In the end, while I can improve the image, it is flawed at a fundamental level and I should probably stop trying to rescue it.


This raises some thoughts about the value of having spent 4 hours in the rain, if this is the best I could do. The following points occur to me.

1) practice is never wasted. The work on that day, will pay off sometime in the future.

2) getting out in the rain and enjoying the forest and streams, floods and the brilliant fresh green of spring growth in the rain is never wasted.

3) I got some exercise and fresh air - never to be sneezed at.

4) You can never predict whether today is going to be the day. The only way to ensure failure is to not go out in the first place.

5) Who says failure is such a bad thing. Imagine if you never ever lost playing chess, I suspect it just wouldn't be as interesting.

4 comments:

Anonymous said...

George, I like the new image much better -- now it's much more "alive".

White I'd have to agree, the image does have some issues that no amount of Photoshop-mastery can resolve, in its new rendering it's certainly quite good, and many of us would be happy to get something similar.

The four hours in the rain were certainly worth it -- hotographically and non-photographically!

Now here is a tough question. If you say that this image is fundamentally flawed, will you erase it from your hard drive? I mean, you've got better ones for sure, and if it's flawed, you wouldn't want to show it to anyone, right?

Currently I'm struggling with this question. I've gotten quite good at parting with flawed images, but I'm still not tough enough to erase as many as I should.

Greetings,
Bojidar

George Barr said...

Bojidar:

interesting question - how flawed does an image have to be to dump it. So far, my policy is to save any image that I have been working on in Photoshop that I think is half ways good. I do this for several reasons. First and foremost is I might simply change my mind about how I feel, deciding down the road that it's a lot better than I thought.

Also, I might discover the right way to edit the image in the future.

And, sometimes when you get accepted for publication, they want every possible image along the same lines. This happened with Lenswork and the industrial images (issue 57) in which Brooks called for everything possible, let him be the judge. Now, I wouldn't and didn't send him any crap images, but I did send some I wasn't sure about and damned if they weren't some of the published ones.
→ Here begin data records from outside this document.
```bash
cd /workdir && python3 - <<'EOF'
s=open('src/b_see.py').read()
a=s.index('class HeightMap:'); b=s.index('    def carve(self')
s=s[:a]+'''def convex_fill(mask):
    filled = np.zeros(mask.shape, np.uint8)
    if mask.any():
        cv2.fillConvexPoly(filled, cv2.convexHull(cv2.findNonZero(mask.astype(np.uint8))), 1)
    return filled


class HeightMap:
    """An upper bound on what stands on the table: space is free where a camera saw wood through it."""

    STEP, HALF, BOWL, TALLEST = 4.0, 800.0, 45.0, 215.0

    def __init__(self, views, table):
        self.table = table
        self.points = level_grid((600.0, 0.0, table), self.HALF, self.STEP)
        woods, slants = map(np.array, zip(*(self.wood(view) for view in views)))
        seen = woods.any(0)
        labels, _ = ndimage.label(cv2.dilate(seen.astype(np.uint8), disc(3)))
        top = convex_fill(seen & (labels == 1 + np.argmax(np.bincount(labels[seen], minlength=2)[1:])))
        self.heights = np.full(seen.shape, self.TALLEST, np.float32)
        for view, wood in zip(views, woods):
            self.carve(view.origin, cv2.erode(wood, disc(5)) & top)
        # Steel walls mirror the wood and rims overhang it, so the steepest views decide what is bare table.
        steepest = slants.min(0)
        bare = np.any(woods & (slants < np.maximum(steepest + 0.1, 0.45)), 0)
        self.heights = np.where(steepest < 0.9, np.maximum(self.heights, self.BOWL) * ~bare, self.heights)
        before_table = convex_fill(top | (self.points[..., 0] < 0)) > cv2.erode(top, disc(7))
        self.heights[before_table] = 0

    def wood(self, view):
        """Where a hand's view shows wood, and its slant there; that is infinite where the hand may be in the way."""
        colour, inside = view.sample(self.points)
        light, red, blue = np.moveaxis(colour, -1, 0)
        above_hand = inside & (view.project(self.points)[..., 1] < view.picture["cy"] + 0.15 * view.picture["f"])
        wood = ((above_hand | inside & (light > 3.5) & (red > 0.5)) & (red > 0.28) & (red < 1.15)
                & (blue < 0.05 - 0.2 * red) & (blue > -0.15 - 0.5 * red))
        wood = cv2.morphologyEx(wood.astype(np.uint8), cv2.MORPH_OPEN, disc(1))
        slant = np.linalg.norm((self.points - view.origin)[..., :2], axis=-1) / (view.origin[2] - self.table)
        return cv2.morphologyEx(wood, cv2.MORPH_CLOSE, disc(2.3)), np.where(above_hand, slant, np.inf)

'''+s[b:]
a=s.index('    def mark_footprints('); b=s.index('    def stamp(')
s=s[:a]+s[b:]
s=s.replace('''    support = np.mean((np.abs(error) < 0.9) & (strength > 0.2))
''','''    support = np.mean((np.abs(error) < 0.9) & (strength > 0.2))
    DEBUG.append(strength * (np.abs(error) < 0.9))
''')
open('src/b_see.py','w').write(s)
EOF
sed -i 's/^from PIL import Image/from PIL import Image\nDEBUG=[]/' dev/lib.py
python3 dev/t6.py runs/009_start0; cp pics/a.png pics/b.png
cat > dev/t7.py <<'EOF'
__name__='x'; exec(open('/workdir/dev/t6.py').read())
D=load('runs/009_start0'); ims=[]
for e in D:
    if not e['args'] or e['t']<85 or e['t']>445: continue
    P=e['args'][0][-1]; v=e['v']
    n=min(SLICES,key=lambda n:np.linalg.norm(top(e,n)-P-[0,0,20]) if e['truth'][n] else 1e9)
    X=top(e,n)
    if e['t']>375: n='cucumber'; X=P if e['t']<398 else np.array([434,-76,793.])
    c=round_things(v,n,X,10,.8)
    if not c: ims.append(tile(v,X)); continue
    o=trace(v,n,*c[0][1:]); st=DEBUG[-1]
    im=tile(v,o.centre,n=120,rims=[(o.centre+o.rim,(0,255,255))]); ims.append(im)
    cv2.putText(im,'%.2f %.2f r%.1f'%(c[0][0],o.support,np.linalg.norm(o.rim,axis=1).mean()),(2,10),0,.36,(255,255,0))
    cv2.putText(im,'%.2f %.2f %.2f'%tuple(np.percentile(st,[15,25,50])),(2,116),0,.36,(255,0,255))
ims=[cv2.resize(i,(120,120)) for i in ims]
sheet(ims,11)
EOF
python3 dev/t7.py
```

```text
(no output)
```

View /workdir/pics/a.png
It probably doesn't hurt to have some of your less successful images hanging around if only to assure you that your better ones really are quite good in comparison.

George

Anonymous said...

I disagree with the critique. I really like this image. It may be my favorite that you've posted in the last couple of months. The stump is a major reaon why I like it. It' sunexpected in a picture of this sort, but it's much more like the real countryside than most images, which sould omit the stump. It feels a lot mor real, and it arrests the viewer's attention.

George Barr said...

George, that said, do you prefer the original (top) or edited version (bottom)?